Ich finde schon, dass die beiden Texte etwas hergeben. Aber vielleicht nicht das, was man sich erhofft. „The Fall and Repentance of Galadriel“ ist ja im wesentlichen eine Synopsis der für die Genese der Figur Galadriel relevanten Textstellen, zu der Lakowski wenig eigene Interpretation hinzufügt. In der Zusammenschau der Textstellen wird allerdings noch mal deutlich, dass nicht nur die Entstehungsgeschichte der Figur Galadriel eine Geschichte der Entwicklung ist, sondern Galadriel auch eine Figur ist, die eine Geschichte der Entwicklung durchlebt. Das ist bereits so in „Der Herr der Ringe“ angelegt und es hat sich in allen weiteren Bearbeitungsphasen auch nicht mehr geändert. Bei vielen Interpretationen wird das ja gerne vernachlässigt und Galadriel als unveränderlicher, ewig gleichbleibender Charakter behandelt.

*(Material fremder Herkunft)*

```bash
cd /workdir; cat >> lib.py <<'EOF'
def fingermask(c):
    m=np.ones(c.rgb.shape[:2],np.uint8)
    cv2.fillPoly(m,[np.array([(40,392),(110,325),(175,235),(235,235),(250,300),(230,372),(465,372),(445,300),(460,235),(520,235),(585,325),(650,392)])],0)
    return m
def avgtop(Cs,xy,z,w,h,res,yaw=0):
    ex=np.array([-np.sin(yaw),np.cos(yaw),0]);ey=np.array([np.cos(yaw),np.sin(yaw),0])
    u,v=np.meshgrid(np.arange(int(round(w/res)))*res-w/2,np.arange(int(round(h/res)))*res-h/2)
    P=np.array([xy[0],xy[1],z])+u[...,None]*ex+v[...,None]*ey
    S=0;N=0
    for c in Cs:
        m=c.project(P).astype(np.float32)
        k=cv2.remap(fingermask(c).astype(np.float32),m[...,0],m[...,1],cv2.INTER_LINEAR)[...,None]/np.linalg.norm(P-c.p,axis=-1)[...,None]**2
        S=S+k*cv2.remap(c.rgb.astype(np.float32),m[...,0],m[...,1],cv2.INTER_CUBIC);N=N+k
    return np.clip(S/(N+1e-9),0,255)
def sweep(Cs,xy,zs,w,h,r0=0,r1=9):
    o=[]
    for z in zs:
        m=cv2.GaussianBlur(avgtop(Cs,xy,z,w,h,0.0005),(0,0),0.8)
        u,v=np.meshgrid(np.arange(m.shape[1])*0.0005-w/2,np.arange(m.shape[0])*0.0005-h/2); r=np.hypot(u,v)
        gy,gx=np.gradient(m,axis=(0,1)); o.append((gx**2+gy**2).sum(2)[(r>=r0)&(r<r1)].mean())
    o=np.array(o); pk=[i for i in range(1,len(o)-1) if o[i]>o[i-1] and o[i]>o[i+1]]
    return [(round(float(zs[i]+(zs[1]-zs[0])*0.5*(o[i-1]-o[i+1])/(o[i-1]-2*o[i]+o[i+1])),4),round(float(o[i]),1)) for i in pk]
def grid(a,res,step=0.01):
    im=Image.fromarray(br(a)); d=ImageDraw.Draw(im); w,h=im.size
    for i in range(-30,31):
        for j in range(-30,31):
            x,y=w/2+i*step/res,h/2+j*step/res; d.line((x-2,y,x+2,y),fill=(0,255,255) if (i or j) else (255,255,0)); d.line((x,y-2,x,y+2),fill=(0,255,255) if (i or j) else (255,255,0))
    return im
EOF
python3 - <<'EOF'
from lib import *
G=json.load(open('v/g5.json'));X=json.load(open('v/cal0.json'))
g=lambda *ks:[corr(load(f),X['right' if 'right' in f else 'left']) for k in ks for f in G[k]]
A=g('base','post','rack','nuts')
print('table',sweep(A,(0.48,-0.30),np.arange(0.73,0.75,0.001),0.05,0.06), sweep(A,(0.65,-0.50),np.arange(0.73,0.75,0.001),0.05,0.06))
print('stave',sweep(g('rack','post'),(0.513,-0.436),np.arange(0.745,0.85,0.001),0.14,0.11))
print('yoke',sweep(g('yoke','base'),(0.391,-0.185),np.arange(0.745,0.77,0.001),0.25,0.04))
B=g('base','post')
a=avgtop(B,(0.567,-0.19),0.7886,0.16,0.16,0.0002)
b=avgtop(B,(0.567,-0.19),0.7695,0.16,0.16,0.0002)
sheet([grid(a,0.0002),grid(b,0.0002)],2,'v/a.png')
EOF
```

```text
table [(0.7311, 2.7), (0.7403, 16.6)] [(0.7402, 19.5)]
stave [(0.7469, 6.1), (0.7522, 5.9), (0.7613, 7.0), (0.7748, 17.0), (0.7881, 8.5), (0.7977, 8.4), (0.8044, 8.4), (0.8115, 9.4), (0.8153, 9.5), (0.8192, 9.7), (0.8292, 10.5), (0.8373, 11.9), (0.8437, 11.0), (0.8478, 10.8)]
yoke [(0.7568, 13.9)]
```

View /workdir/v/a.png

In „Cordial Dislike“ werden zwar nachvollziehbar manche Parallelen zwischen Dantes „Inferno“, dem „Pearl“ Gedicht und den Galadriel in Lothlorien Kapiteln aufgezeigt. Aber ich sehe es auch so wie du, dass vermutlich eh niemand annimmt, dass Tolkien davon unbeeinflusst gewesen sein soll. Außerdem handelt sich bei den aufgeführten Beispielen um in der Literatur häufig anzutreffende und wiederkehrende Motive und um tradierte Farbsymbolik. Die interessantesten Stellen sind meines Erachtens deshalb diejenigen, aus denen sich die Unterschiede zwischen den drei Texten und zwischen den Figuren Beatrice, Pearle und Galadriel herauslesen lassen. Es zeigt sich, dass Galadriel eben nicht, und vor allen Dingen nicht Zeit ihres fiktiven Lebens, die ausschließlich Trost spendende und Orientierung gebende transzendente Erscheinung ist. Eben das, die Tatsache, dass sie eine sehr diesseitige Entwicklungsgeschichte hat, sich verändert, und neben Größe und Güte auch gefährliche Abgründe Merkmale ihres Charakters sind, machen für mich die eigentliche, die emanzipatorische Errungenschaft bei der Entwicklung dieser Figur aus.
Wenn Tolkien kurz vor seinem Tod glaubte, es sei nötig, noch einmal eine neue Version der Galadriel schreiben zu müssen, war das aber, so wie ich die Fassung aus der "History of Middle-earth" kenne, vielleicht doch eher in konzeptionellen Erwägungen begründet als in einem weichen Herz.